Acrylic dentures vs. other dentures

Losing one’s teeth can be an unpleasant experience for anyone. But fortunately, well-fitted partial or full dentures can be indistinguishable from natural teeth. Dentures are available in various materials such as porcelain, acrylic and composite resins.  Porcelain and acrylic dentures are the most commonly used. However, the most appropriate material involves careful consideration of wear and tear, maintenance and durability.

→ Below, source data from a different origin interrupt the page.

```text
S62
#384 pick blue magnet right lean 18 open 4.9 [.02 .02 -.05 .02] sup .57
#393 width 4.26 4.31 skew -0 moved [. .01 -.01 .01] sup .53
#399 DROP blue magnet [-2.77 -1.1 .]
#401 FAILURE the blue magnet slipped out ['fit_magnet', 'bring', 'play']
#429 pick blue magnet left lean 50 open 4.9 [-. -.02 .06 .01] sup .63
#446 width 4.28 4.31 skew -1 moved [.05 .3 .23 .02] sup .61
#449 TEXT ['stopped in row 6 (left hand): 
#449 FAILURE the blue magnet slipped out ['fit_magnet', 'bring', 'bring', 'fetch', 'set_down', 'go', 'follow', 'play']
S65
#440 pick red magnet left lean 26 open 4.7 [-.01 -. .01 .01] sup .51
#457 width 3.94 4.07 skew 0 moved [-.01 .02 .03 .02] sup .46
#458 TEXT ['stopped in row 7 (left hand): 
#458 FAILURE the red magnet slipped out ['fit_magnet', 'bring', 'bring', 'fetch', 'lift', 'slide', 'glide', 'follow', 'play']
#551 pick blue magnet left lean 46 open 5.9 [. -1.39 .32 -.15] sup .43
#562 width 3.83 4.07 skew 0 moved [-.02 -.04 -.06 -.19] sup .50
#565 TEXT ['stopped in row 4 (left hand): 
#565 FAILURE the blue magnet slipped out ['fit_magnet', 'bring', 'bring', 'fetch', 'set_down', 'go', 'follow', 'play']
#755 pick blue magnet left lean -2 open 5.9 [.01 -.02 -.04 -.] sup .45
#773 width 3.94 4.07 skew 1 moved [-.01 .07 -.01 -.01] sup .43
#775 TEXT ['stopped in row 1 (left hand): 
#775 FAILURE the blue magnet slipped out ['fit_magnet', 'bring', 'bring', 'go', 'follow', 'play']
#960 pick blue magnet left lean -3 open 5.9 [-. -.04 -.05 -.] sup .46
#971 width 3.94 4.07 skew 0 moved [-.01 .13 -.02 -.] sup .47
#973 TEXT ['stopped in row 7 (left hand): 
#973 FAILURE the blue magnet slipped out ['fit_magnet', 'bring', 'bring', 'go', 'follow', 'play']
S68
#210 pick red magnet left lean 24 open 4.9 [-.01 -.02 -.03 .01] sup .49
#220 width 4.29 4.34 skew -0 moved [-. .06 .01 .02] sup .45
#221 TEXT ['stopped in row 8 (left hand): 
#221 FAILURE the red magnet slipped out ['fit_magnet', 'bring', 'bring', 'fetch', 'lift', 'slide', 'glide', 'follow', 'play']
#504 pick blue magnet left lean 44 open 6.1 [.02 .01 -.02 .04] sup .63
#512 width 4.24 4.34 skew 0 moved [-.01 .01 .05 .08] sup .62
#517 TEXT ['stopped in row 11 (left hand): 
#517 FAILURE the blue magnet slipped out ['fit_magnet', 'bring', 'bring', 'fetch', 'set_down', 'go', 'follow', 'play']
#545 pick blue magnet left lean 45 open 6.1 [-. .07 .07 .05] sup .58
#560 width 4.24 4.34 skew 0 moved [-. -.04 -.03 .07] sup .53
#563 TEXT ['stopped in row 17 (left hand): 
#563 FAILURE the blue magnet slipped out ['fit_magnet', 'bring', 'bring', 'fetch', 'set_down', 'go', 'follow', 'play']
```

  •         Wear: Porcelain can be harder than acrylic. Porcelain teeth are more durable as they can resist wear (deterioration) and the dentures can preserve normal jaw movements and also alignment for a longer period of time. Acrylic teeth on the other hand may have abrasion. It could wear down with time and can cause changes in the length of the teeth.
  •         Strength: Porcelain teeth can chip off and have cracks in comparison to teeth made of acrylic. Acrylic teeth are less likely to break, chip off or develop fractures. Acrylic Dentures are a better choice of dentures than porcelain if you need only partial dentures as porcelain may cause excessive wear on natural teeth.
  •         Bone Loss: Acrylic teeth are often chosen by those who face bone loss in their jaws or those who have unhealthy gums. Chewing puts pressure on the dentures which would transfer that force on to the bones underlying the gums. Constant force can change the underlying bone and that affects the dentures or the bite. The unbalanced pressure might cause further damage to the bone. Porcelain teeth can easily transfer great amounts of force with higher intensity when compared to acrylic teeth. Acrylic teeth also transfer less pressure that arises due to different habits such as tapping teeth, clenching or grinding.
  •         Cleaning: Acrylic teeth have the power to resist staining. However, they contain microscopic pits that can hold bacteria. Quick soaking or brushing doesn’t effectively remove bacteria. However, overnight soaking can help in thorough cleaning of the dentures. If this is not done, the bacteria left on the acrylic teeth can easily and rapidly multiply to cause an infection or bad breath. At the same time, porcelain dentures need to be handled carefully while cleaning. They need to be cleaned over the sink filled with water to reduce the amount of chipping in case the dentures slip and fall.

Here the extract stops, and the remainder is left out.